Publish dateMonday 17 February 2014 - 18:36
Story Code : 85737
We must learn the right lessons from the Soviet exit from Afghanistan
It was a holiday in Kabul on Saturday. The traffic was a little lighter and some of the shops were closed. Afghans were marking (in a rather low-key way) Liberation Day, 25 years after Soviet tanks rumbled out of their country. State TV replayed rolling footage of Red Army troops atop tanks and armoured personnel carriers crossing the Hairaton Bridge into Uzbekistan.
The Soviet forces were just the latest invaders to find the country unmanageable. So you don't need to be much of an armchair general or amateur historian to draw parallels with today's Afghanistan. This year American forces – with their British and Nato allies – are on their way home. Hamid Karzai's government is fragile, reviled as a "puppet administration" by its opponents.
Could Kabul collapse in the way it did after the Soviets left, leaving a political vacuum to be filled by civil war and leading ultimately to the rise of the Taliban and the arrival of global terrorist leaders?
The Taliban certainly hope so. In a statement released today they said:
Selfish Americans must learn a lesson from … the Russian defeat and no longer fight a meaningless battle with zealous Afghans and take their invading forces out as soon as possible.

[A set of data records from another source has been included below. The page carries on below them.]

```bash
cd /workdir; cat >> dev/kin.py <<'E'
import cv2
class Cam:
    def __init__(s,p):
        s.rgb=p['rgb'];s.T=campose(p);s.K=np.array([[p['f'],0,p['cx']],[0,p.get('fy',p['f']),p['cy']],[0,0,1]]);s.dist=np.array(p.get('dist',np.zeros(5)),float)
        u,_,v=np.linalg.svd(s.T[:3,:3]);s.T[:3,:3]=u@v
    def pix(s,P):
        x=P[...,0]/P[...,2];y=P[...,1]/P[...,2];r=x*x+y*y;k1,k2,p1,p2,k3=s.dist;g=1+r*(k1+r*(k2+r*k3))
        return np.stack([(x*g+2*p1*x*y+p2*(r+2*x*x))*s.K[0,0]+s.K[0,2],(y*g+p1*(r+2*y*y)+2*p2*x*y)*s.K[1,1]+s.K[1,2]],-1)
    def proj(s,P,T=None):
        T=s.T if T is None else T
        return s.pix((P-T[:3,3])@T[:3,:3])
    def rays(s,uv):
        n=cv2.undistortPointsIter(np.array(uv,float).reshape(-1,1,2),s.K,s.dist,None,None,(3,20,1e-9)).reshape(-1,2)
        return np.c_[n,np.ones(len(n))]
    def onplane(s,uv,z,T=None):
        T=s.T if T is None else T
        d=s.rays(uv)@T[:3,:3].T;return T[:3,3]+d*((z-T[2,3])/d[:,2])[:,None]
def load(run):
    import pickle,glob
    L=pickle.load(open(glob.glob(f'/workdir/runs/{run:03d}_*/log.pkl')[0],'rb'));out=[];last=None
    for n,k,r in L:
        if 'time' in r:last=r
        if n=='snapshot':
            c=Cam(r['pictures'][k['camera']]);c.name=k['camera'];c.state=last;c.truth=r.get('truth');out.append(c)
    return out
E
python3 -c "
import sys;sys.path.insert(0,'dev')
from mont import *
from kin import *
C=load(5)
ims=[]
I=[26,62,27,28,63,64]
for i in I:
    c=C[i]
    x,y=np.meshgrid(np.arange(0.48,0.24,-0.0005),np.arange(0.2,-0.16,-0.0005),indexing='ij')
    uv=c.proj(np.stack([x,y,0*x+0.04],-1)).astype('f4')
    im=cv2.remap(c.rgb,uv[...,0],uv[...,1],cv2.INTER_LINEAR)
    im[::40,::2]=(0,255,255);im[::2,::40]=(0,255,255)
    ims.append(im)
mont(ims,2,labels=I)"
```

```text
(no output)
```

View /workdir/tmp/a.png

There is no shortage of analysts to ponder what the point of the last 12 years of war has been. Do we never learn the lessons of history? What was it all for?
(As I write, an email arrives from the International Security Assistance Force with details of the death of another member of the Nato-led force in Southern Afghanistan.)

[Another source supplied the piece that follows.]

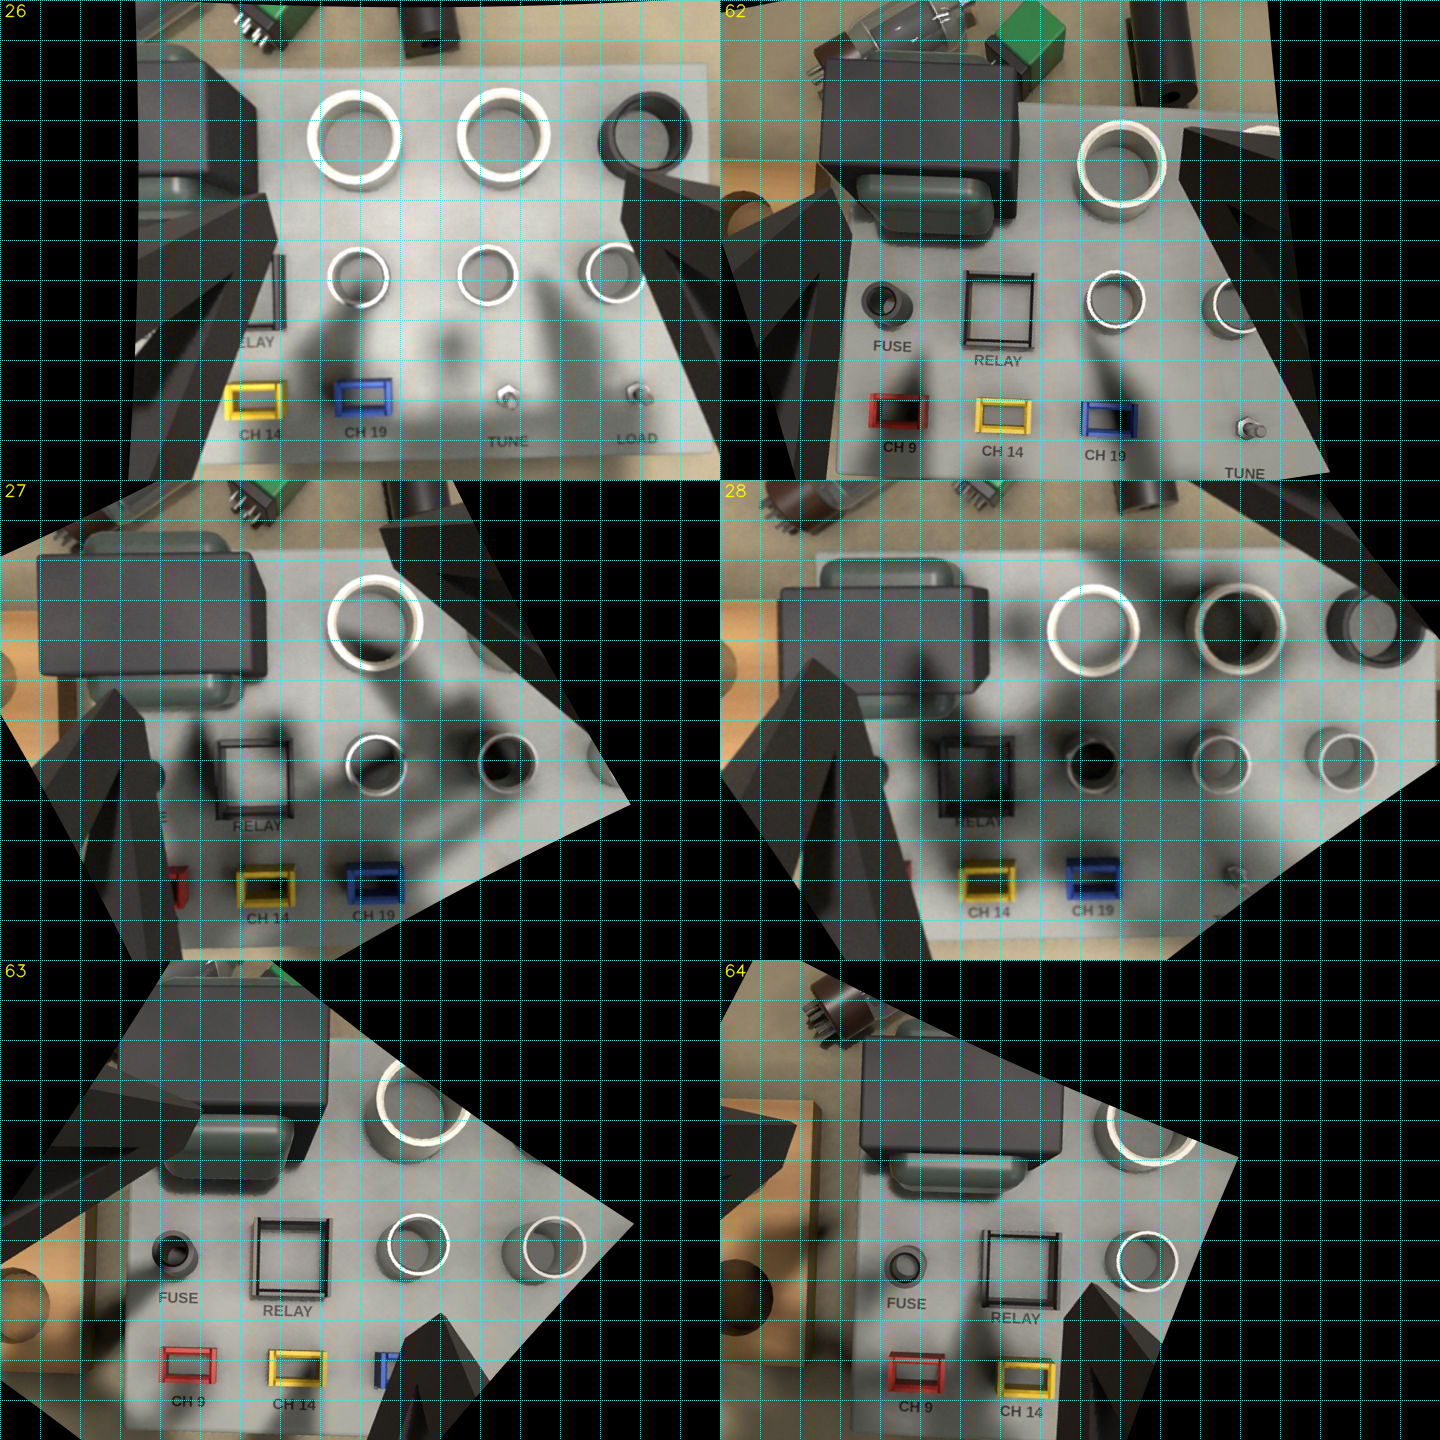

And of course there are similarities. The Soviets were not defeated by the Mujahideen but withdrew, leaving behind advisers, just as the the West has not been defeated by the Taliban and will leave behind trainers and advisers (once the Bilateral Security Agreement has been signed) after the end of 2014.
Yet the most important point, overlooked by the armchair generals and the mongers of doom, is that the Soviets left a government that survived for three years. As long as Moscow continued to provide financial backing along with food, fuel and military equipment, Najibullah's administration lived on. It was only when the Soviet Union imploded and the aid ended that Kabul fell.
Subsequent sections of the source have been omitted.